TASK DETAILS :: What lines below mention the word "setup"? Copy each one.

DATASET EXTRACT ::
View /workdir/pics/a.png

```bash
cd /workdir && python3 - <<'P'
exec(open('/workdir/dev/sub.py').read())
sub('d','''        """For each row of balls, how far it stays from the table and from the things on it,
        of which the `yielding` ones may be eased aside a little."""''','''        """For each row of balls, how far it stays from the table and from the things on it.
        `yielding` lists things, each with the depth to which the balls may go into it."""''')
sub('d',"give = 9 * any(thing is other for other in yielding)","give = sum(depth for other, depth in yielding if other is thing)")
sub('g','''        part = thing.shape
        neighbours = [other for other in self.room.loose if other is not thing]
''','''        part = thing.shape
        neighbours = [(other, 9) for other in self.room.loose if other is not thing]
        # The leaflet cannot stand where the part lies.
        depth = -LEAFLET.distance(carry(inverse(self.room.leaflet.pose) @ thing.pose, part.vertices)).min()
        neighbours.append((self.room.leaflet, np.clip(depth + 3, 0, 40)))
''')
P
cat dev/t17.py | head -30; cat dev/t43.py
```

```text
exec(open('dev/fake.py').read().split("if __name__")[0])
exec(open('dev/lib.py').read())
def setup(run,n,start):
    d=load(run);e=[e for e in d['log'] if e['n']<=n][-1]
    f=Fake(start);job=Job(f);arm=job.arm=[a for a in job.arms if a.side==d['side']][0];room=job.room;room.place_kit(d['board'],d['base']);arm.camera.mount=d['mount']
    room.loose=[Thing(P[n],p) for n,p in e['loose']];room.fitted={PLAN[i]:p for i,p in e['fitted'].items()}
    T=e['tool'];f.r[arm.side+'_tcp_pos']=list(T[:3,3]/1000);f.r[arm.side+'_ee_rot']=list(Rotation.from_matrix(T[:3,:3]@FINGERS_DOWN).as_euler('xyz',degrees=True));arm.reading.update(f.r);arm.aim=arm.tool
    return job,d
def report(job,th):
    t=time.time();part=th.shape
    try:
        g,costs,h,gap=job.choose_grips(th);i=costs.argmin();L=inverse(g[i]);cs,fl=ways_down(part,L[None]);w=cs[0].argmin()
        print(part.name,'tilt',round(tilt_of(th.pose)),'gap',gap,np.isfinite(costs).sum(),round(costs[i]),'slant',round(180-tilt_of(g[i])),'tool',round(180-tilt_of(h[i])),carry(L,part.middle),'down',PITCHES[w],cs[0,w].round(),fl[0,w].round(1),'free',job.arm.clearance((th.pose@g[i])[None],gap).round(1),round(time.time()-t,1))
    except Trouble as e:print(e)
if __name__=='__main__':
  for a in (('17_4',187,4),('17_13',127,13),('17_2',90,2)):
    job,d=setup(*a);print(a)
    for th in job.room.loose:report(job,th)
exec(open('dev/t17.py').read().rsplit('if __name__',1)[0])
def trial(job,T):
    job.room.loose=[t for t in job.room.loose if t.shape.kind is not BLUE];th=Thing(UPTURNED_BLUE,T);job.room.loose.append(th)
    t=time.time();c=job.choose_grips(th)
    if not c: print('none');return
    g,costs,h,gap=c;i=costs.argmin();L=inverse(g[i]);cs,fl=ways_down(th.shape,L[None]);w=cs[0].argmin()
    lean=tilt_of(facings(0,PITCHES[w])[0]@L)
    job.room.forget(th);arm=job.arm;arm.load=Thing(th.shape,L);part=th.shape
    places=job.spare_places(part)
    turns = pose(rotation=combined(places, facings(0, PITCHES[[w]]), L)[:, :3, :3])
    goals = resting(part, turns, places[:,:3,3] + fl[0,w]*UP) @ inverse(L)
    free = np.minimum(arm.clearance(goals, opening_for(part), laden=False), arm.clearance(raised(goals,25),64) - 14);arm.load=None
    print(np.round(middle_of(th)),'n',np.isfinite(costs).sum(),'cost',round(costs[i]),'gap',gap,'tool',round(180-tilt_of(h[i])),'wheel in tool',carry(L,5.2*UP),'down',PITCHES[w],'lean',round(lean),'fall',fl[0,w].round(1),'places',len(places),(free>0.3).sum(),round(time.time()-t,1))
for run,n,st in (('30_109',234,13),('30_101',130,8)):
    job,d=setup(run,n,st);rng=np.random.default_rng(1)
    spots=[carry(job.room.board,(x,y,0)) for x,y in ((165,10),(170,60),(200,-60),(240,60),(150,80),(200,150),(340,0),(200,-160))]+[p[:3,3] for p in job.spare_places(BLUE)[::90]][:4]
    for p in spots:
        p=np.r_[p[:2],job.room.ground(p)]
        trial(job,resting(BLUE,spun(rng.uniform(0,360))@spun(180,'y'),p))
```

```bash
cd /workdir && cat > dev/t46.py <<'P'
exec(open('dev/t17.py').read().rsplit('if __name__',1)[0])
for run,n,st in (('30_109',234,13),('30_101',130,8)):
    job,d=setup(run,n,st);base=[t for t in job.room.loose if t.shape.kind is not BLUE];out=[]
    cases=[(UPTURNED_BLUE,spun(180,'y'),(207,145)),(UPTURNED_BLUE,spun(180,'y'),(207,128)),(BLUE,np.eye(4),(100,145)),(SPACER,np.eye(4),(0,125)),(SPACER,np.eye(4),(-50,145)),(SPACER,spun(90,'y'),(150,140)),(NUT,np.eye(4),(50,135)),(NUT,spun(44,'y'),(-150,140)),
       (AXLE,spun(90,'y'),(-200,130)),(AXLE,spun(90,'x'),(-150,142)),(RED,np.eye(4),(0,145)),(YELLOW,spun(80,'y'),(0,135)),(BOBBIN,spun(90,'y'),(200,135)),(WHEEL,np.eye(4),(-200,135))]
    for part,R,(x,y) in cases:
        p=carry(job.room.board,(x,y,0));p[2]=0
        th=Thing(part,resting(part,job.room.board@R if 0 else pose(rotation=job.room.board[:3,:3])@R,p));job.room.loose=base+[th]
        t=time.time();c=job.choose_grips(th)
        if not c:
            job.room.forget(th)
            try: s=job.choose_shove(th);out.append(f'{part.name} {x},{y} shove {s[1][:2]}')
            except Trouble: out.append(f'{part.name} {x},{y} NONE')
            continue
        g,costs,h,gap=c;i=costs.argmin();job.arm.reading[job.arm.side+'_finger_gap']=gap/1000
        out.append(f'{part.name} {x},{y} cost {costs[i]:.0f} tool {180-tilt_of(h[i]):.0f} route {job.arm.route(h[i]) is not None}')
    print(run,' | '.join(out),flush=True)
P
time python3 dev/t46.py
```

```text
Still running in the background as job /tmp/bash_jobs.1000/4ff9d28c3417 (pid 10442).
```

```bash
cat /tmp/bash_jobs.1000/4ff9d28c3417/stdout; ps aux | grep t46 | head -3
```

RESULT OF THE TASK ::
def setup(run,n,start):
    job,d=setup(*a);print(a)
    job,d=setup(run,n,st);rng=np.random.default_rng(1)
    job,d=setup(run,n,st);base=[t for t in job.room.loose if t.shape.kind is not BLUE];out=[]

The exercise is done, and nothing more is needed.